Roan-Didion House

We’re not trying to overshadow the original owners here, but we feel like we’d be burying the lead if we didn’t mention that author Joan Didion lived in this 1910-built Sacramento, California house during her high school years.

After winning an essay contest sponsored by Vogue in the 1956 (during her senior year at University of California — Berkeley), the Sacramento native was awarded a research assistant job at the magazine. Over seven years, she worked her way up to associate features editor.

But Didion’s biggest moves came later, as she published nearly 20 books over several decades — both fiction and non-fiction — and co-wrote six screenplays and plays. An additional screenplay was based on her 2005 award-winning and Pulitzer Prize finalist book “The Year of Magical Thinking,” which documented the grief she experienced after her husband died suddenly. The play premiered on Broadway in 2007.
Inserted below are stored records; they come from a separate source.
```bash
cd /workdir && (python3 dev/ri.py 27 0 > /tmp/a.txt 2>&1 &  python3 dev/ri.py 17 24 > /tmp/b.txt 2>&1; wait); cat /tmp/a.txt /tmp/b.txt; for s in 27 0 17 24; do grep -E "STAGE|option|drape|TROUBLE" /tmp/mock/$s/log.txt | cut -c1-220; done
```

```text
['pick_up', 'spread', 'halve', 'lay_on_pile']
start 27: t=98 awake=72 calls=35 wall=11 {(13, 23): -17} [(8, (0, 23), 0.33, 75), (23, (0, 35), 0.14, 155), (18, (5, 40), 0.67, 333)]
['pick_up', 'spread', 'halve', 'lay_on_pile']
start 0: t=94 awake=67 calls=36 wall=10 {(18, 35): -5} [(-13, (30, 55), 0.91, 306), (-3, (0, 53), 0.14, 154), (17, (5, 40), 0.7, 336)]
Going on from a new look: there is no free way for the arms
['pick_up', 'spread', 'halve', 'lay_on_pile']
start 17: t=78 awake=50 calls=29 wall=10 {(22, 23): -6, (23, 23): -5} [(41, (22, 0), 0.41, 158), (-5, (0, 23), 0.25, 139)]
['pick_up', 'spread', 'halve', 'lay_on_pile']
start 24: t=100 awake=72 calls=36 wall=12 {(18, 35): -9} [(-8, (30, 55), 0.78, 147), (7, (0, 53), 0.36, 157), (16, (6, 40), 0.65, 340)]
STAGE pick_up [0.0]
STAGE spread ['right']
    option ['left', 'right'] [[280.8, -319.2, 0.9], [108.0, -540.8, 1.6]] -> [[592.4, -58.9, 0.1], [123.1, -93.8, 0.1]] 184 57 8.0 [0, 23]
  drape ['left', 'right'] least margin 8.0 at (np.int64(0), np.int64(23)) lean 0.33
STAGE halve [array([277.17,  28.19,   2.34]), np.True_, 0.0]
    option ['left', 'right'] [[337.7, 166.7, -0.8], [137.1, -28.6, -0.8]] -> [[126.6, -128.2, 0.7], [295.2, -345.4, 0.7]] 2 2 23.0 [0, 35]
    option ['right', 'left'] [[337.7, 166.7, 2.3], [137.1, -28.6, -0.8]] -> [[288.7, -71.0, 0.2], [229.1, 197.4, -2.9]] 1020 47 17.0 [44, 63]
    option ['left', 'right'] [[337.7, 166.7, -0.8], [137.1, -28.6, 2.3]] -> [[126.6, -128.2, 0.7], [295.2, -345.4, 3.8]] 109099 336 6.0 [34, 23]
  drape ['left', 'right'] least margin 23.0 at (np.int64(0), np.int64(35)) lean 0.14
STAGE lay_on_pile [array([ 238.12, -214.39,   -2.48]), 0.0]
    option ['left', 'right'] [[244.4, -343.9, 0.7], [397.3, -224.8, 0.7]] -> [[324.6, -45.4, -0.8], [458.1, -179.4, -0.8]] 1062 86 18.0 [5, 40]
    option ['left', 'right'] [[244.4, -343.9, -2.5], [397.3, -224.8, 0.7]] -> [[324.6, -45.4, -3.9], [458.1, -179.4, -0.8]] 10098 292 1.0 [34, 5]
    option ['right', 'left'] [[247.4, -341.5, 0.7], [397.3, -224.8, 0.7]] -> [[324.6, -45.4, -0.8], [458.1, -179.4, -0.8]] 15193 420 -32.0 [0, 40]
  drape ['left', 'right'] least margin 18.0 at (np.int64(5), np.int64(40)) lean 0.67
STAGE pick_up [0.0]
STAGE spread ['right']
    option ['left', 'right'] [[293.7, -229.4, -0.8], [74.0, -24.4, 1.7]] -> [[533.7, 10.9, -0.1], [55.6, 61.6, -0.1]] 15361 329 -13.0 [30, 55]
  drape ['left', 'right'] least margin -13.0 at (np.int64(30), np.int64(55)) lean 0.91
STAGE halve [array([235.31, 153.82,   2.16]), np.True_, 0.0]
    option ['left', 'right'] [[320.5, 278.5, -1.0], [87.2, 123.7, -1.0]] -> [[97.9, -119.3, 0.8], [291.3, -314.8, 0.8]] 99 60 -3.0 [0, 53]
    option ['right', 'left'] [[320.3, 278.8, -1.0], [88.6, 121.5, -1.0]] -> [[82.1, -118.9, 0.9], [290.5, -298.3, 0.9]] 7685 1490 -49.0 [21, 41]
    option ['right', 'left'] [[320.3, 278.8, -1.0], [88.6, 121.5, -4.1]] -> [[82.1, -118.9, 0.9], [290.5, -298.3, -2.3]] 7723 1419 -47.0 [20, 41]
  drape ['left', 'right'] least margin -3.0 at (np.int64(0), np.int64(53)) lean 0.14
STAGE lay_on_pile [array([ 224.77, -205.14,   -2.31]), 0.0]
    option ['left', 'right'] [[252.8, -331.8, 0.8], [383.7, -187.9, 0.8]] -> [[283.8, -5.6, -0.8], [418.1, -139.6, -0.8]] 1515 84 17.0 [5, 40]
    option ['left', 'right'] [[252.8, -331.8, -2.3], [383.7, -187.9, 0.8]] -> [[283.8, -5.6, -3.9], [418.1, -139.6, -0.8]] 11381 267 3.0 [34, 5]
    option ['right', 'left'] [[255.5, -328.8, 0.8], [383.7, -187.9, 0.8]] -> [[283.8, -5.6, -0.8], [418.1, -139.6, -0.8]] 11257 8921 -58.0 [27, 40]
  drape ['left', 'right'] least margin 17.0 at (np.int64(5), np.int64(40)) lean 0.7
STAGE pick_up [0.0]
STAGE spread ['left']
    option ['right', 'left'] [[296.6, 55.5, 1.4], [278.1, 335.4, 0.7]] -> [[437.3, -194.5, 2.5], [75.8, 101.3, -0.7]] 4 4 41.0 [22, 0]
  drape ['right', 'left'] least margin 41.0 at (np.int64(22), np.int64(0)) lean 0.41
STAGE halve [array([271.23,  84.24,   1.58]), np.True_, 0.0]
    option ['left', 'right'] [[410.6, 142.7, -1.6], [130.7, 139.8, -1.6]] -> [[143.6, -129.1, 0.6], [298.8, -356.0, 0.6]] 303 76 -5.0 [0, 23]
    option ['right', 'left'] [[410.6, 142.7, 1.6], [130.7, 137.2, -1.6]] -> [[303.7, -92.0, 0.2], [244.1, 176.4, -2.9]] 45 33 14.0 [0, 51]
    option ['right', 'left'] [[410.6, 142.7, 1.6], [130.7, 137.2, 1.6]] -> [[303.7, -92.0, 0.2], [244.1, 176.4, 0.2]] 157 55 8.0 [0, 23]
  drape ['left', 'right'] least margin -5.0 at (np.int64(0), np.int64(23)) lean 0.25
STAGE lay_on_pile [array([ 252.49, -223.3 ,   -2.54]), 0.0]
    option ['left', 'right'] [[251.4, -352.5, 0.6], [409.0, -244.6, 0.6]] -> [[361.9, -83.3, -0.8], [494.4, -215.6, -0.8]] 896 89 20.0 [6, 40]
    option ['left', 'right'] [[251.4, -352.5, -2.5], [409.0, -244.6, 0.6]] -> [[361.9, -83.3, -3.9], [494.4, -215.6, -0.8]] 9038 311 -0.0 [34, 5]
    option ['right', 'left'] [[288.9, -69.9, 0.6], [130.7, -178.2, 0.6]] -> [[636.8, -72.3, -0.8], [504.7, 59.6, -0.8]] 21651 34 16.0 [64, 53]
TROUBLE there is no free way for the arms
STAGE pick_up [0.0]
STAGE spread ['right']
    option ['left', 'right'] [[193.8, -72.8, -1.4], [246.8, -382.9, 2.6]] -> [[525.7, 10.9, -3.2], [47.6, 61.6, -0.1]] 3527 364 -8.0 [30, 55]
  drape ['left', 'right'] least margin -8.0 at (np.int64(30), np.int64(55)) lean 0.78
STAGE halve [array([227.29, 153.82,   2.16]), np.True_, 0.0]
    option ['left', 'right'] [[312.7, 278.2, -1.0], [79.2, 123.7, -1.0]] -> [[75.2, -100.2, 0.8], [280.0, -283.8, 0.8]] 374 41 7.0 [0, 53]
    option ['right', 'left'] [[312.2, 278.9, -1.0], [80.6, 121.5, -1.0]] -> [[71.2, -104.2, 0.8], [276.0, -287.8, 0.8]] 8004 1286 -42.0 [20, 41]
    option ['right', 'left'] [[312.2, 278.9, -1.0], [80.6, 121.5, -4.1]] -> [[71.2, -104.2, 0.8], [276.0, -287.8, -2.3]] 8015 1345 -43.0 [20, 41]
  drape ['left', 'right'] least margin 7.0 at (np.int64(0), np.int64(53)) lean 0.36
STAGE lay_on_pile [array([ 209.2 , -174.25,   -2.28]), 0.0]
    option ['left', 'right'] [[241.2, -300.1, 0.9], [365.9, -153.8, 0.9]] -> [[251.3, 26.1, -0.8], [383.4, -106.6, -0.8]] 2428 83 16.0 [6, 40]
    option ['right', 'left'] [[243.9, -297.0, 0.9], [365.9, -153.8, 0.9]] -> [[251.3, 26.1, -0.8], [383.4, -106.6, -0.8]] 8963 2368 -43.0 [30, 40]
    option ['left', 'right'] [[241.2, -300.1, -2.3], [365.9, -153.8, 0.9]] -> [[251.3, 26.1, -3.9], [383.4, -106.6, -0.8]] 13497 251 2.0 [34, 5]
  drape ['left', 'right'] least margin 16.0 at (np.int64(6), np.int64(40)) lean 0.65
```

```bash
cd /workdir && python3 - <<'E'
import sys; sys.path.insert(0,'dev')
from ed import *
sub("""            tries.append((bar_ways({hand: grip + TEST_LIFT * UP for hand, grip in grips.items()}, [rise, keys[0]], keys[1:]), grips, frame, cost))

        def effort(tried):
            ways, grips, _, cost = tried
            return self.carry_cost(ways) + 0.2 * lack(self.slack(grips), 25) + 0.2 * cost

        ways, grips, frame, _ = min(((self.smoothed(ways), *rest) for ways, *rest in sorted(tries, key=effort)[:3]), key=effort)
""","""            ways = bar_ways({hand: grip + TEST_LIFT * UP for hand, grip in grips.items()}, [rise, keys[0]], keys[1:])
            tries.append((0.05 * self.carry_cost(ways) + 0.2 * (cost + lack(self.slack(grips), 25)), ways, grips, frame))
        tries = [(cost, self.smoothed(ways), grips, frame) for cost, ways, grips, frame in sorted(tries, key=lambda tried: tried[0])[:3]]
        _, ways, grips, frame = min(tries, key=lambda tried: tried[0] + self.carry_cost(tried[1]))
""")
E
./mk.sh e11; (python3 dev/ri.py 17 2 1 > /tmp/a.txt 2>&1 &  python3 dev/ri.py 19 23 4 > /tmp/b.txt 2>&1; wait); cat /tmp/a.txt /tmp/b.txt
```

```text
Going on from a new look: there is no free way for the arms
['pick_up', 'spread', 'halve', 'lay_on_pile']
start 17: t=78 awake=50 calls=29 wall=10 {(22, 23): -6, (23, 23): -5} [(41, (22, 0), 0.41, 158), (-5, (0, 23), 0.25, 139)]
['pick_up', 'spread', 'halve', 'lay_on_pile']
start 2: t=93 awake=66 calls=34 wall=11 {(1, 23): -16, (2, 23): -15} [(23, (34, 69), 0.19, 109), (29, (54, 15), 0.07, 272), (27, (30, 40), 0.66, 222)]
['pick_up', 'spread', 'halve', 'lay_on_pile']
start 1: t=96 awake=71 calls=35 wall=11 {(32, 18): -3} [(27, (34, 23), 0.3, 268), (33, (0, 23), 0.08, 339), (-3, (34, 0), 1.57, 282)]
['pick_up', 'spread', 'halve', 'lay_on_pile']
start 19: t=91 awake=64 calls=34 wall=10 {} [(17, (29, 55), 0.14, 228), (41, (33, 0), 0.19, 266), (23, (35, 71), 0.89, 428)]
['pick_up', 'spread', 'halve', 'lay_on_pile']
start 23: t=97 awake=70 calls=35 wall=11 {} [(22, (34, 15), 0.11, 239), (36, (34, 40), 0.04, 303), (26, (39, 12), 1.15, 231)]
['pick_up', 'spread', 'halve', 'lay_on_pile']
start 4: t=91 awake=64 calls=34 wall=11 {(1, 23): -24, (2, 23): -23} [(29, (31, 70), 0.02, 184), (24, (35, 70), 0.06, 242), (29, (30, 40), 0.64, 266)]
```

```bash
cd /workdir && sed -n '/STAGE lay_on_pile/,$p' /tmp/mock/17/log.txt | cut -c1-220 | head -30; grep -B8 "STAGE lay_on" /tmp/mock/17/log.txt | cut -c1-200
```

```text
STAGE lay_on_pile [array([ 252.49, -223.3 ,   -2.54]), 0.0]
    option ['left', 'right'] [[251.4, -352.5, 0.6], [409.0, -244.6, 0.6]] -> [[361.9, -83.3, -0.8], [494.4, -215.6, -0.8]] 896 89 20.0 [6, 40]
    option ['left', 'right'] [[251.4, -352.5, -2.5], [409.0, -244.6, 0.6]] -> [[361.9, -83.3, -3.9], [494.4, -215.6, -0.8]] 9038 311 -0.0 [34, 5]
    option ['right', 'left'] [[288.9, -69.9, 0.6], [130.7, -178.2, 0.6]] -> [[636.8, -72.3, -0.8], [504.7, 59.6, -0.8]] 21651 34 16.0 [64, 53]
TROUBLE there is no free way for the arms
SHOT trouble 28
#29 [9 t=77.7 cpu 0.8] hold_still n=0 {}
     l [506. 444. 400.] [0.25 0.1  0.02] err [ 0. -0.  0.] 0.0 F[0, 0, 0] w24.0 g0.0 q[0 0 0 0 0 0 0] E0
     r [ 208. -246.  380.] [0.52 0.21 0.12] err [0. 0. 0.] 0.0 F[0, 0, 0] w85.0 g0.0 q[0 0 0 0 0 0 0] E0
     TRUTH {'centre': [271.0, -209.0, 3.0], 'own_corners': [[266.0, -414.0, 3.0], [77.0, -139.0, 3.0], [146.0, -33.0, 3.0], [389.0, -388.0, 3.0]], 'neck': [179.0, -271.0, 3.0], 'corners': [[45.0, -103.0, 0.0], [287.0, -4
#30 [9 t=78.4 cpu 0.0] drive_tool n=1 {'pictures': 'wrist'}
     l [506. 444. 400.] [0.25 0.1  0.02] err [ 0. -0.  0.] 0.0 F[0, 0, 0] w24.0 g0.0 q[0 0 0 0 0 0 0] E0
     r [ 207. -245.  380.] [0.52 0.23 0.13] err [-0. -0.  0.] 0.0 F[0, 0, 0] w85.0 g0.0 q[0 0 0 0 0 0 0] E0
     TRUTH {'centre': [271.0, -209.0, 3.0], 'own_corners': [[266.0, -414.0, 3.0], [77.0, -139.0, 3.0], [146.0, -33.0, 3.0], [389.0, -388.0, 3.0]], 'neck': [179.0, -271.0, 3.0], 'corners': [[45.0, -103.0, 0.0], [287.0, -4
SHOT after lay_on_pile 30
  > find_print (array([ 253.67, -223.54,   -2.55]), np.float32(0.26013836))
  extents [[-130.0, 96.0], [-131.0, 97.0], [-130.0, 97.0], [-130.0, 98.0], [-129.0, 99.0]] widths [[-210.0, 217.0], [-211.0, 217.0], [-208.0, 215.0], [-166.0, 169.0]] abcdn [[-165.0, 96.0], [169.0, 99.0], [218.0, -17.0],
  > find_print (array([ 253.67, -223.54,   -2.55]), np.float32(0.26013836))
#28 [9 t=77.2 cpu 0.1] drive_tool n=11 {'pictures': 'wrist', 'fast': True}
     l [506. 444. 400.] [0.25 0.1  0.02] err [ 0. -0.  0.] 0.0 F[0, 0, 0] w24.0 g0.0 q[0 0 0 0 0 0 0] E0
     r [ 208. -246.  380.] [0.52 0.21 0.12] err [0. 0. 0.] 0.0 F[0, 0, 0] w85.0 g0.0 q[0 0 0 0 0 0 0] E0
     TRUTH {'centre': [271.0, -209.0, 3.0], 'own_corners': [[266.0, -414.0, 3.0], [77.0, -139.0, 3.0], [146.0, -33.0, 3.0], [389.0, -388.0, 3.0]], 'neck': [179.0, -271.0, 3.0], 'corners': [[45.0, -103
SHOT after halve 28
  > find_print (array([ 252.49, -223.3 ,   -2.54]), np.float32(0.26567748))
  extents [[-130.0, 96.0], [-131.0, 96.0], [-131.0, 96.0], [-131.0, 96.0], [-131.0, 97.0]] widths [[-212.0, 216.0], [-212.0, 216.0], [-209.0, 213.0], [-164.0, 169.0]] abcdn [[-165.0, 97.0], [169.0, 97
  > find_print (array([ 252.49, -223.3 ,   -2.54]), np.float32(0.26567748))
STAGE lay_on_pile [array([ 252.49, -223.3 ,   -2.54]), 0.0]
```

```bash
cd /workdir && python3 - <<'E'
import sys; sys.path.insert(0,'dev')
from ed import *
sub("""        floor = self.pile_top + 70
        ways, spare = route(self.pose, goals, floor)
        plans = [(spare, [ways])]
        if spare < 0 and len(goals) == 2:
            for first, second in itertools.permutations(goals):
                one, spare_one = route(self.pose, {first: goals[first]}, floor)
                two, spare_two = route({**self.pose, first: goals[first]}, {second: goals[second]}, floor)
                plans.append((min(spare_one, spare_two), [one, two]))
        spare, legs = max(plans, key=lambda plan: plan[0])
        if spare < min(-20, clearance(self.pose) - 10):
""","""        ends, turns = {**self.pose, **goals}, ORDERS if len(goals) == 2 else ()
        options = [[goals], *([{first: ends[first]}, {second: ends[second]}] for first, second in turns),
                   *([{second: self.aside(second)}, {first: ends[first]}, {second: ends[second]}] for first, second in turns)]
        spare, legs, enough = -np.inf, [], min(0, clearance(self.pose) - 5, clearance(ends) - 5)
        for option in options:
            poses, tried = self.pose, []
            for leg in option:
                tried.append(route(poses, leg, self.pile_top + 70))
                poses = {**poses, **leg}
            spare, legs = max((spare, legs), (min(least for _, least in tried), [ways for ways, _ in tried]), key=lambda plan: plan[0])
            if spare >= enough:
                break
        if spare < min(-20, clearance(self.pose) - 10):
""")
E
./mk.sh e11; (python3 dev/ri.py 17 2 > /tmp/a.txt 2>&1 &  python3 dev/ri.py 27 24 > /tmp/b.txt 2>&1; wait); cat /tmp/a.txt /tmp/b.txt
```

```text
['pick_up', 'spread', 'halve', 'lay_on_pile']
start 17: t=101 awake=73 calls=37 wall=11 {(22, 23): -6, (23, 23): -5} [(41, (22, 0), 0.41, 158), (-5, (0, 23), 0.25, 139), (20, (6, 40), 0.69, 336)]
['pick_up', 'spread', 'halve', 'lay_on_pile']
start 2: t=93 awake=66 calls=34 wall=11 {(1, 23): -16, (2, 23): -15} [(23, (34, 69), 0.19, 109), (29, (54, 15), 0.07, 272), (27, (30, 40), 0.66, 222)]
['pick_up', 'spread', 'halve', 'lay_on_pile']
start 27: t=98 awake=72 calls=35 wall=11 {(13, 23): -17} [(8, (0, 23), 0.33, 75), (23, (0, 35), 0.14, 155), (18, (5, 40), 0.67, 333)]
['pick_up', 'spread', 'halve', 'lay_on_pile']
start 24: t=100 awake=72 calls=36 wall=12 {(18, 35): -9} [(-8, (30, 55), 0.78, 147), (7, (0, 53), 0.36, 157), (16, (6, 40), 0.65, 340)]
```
Didion won numerous and honors for her decades of work, including a National Humanities Medal from President Barack Obama in 2013. She died last December at home in Manhattan from complications of Parkinson’s disease. She was 87.

She came to live in the house after her grandmother, Genevieve Didion, acquired the house in 1951.

Its original owners were William and Mary Roan. William was a salesman for Weinstocks Lubin department store. Mary was the director of Sacramento Bank, a post she took after her first husband, Charles Ross, died.